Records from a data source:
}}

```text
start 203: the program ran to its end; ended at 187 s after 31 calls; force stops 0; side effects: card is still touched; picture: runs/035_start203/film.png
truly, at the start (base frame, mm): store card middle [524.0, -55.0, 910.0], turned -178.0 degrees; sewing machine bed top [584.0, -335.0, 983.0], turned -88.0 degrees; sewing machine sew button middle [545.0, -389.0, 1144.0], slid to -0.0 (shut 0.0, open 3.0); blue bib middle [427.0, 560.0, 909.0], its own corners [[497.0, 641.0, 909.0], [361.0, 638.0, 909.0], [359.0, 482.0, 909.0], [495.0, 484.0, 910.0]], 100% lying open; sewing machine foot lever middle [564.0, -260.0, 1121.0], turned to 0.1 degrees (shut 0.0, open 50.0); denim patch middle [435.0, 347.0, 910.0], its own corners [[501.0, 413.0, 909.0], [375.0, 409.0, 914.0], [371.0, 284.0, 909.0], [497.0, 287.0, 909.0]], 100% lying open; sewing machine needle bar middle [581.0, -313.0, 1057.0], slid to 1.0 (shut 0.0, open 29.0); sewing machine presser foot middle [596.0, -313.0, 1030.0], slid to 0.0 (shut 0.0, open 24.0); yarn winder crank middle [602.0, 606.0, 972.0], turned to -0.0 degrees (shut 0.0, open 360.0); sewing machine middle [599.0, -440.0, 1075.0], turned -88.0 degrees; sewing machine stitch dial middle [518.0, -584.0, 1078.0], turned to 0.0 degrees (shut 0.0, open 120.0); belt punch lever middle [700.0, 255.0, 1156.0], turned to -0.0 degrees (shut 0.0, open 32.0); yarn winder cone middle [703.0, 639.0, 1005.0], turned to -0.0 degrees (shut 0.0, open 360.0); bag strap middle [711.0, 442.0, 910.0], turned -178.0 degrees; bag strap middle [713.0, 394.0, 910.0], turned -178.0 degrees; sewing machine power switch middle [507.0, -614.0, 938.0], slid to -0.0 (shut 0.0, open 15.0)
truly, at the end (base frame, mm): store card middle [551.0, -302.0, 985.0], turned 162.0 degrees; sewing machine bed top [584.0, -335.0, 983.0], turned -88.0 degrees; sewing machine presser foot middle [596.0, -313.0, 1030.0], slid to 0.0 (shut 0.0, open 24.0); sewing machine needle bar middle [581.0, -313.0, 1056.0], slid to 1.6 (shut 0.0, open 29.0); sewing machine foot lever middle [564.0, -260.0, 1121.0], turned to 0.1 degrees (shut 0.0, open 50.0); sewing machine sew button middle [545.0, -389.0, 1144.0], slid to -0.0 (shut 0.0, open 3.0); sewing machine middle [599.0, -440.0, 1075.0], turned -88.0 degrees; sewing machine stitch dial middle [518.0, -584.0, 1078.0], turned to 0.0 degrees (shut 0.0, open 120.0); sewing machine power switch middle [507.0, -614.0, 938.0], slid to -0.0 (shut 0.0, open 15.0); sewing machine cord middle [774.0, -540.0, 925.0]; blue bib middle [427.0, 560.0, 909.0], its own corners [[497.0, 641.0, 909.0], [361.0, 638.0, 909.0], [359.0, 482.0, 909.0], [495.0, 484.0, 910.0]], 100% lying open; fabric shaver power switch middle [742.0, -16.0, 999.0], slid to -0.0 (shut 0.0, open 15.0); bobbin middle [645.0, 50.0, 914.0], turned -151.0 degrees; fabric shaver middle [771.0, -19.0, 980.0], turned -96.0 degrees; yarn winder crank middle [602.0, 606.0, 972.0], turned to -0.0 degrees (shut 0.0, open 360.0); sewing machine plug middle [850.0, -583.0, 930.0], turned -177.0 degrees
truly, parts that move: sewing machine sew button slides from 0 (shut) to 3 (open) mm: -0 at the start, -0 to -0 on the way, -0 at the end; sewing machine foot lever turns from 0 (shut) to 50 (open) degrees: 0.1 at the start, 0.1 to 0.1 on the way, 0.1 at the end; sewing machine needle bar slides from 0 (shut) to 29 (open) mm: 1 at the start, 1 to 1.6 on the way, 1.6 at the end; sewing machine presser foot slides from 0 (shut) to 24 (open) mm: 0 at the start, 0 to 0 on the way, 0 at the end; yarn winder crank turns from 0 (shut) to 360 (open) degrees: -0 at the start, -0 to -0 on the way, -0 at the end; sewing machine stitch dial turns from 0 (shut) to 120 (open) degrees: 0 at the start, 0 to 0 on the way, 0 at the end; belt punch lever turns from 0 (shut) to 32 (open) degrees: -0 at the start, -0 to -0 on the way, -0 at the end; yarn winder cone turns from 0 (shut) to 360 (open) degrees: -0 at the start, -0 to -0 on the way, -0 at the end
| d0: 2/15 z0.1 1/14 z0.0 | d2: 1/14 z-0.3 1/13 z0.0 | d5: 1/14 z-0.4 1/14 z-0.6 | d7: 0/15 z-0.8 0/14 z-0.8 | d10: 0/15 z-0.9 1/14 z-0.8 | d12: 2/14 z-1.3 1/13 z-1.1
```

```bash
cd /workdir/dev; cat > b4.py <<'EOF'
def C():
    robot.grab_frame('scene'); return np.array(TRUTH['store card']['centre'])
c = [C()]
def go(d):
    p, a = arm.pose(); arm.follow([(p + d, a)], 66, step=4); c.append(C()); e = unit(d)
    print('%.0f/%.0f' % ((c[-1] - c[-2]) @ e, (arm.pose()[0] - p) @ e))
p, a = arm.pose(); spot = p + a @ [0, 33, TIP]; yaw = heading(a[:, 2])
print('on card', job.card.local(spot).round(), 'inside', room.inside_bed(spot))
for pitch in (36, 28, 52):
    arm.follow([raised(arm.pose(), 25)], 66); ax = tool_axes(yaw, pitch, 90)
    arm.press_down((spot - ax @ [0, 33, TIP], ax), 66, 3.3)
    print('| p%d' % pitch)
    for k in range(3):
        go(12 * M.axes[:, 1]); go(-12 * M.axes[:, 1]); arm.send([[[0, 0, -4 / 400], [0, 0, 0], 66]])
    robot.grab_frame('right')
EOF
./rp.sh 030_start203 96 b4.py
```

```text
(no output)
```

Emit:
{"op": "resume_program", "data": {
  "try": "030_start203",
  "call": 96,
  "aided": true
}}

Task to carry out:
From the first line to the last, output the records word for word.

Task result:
}}

```text
start 203: the program ran to its end; ended at 187 s after 31 calls; force stops 0; side effects: card is still touched; picture: runs/035_start203/film.png
truly, at the start (base frame, mm): store card middle [524.0, -55.0, 910.0], turned -178.0 degrees; sewing machine bed top [584.0, -335.0, 983.0], turned -88.0 degrees; sewing machine sew button middle [545.0, -389.0, 1144.0], slid to -0.0 (shut 0.0, open 3.0); blue bib middle [427.0, 560.0, 909.0], its own corners [[497.0, 641.0, 909.0], [361.0, 638.0, 909.0], [359.0, 482.0, 909.0], [495.0, 484.0, 910.0]], 100% lying open; sewing machine foot lever middle [564.0, -260.0, 1121.0], turned to 0.1 degrees (shut 0.0, open 50.0); denim patch middle [435.0, 347.0, 910.0], its own corners [[501.0, 413.0, 909.0], [375.0, 409.0, 914.0], [371.0, 284.0, 909.0], [497.0, 287.0, 909.0]], 100% lying open; sewing machine needle bar middle [581.0, -313.0, 1057.0], slid to 1.0 (shut 0.0, open 29.0); sewing machine presser foot middle [596.0, -313.0, 1030.0], slid to 0.0 (shut 0.0, open 24.0); yarn winder crank middle [602.0, 606.0, 972.0], turned to -0.0 degrees (shut 0.0, open 360.0); sewing machine middle [599.0, -440.0, 1075.0], turned -88.0 degrees; sewing machine stitch dial middle [518.0, -584.0, 1078.0], turned to 0.0 degrees (shut 0.0, open 120.0); belt punch lever middle [700.0, 255.0, 1156.0], turned to -0.0 degrees (shut 0.0, open 32.0); yarn winder cone middle [703.0, 639.0, 1005.0], turned to -0.0 degrees (shut 0.0, open 360.0); bag strap middle [711.0, 442.0, 910.0], turned -178.0 degrees; bag strap middle [713.0, 394.0, 910.0], turned -178.0 degrees; sewing machine power switch middle [507.0, -614.0, 938.0], slid to -0.0 (shut 0.0, open 15.0)
truly, at the end (base frame, mm): store card middle [551.0, -302.0, 985.0], turned 162.0 degrees; sewing machine bed top [584.0, -335.0, 983.0], turned -88.0 degrees; sewing machine presser foot middle [596.0, -313.0, 1030.0], slid to 0.0 (shut 0.0, open 24.0); sewing machine needle bar middle [581.0, -313.0, 1056.0], slid to 1.6 (shut 0.0, open 29.0); sewing machine foot lever middle [564.0, -260.0, 1121.0], turned to 0.1 degrees (shut 0.0, open 50.0); sewing machine sew button middle [545.0, -389.0, 1144.0], slid to -0.0 (shut 0.0, open 3.0); sewing machine middle [599.0, -440.0, 1075.0], turned -88.0 degrees; sewing machine stitch dial middle [518.0, -584.0, 1078.0], turned to 0.0 degrees (shut 0.0, open 120.0); sewing machine power switch middle [507.0, -614.0, 938.0], slid to -0.0 (shut 0.0, open 15.0); sewing machine cord middle [774.0, -540.0, 925.0]; blue bib middle [427.0, 560.0, 909.0], its own corners [[497.0, 641.0, 909.0], [361.0, 638.0, 909.0], [359.0, 482.0, 909.0], [495.0, 484.0, 910.0]], 100% lying open; fabric shaver power switch middle [742.0, -16.0, 999.0], slid to -0.0 (shut 0.0, open 15.0); bobbin middle [645.0, 50.0, 914.0], turned -151.0 degrees; fabric shaver middle [771.0, -19.0, 980.0], turned -96.0 degrees; yarn winder crank middle [602.0, 606.0, 972.0], turned to -0.0 degrees (shut 0.0, open 360.0); sewing machine plug middle [850.0, -583.0, 930.0], turned -177.0 degrees
truly, parts that move: sewing machine sew button slides from 0 (shut) to 3 (open) mm: -0 at the start, -0 to -0 on the way, -0 at the end; sewing machine foot lever turns from 0 (shut) to 50 (open) degrees: 0.1 at the start, 0.1 to 0.1 on the way, 0.1 at the end; sewing machine needle bar slides from 0 (shut) to 29 (open) mm: 1 at the start, 1 to 1.6 on the way, 1.6 at the end; sewing machine presser foot slides from 0 (shut) to 24 (open) mm: 0 at the start, 0 to 0 on the way, 0 at the end; yarn winder crank turns from 0 (shut) to 360 (open) degrees: -0 at the start, -0 to -0 on the way, -0 at the end; sewing machine stitch dial turns from 0 (shut) to 120 (open) degrees: 0 at the start, 0 to 0 on the way, 0 at the end; belt punch lever turns from 0 (shut) to 32 (open) degrees: -0 at the start, -0 to -0 on the way, -0 at the end; yarn winder cone turns from 0 (shut) to 360 (open) degrees: -0 at the start, -0 to -0 on the way, -0 at the end
| d0: 2/15 z0.1 1/14 z0.0 | d2: 1/14 z-0.3 1/13 z0.0 | d5: 1/14 z-0.4 1/14 z-0.6 | d7: 0/15 z-0.8 0/14 z-0.8 | d10: 0/15 z-0.9 1/14 z-0.8 | d12: 2/14 z-1.3 1/13 z-1.1
```

```bash
cd /workdir/dev; cat > b4.py <<'EOF'
def C():
    robot.grab_frame('scene'); return np.array(TRUTH['store card']['centre'])
c = [C()]
def go(d):
    p, a = arm.pose(); arm.follow([(p + d, a)], 66, step=4); c.append(C()); e = unit(d)
    print('%.0f/%.0f' % ((c[-1] - c[-2]) @ e, (arm.pose()[0] - p) @ e))
p, a = arm.pose(); spot = p + a @ [0, 33, TIP]; yaw = heading(a[:, 2])
print('on card', job.card.local(spot).round(), 'inside', room.inside_bed(spot))
for pitch in (36, 28, 52):
    arm.follow([raised(arm.pose(), 25)], 66); ax = tool_axes(yaw, pitch, 90)
    arm.press_down((spot - ax @ [0, 33, TIP], ax), 66, 3.3)
    print('| p%d' % pitch)
    for k in range(3):
        go(12 * M.axes[:, 1]); go(-12 * M.axes[:, 1]); arm.send([[[0, 0, -4 / 400], [0, 0, 0], 66]])
    robot.grab_frame('right')
EOF
./rp.sh 030_start203 96 b4.py
```

```text
(no output)
```

Emit:
{"op": "resume_program", "data": {
  "try": "030_start203",
  "call": 96,
  "aided": true
}}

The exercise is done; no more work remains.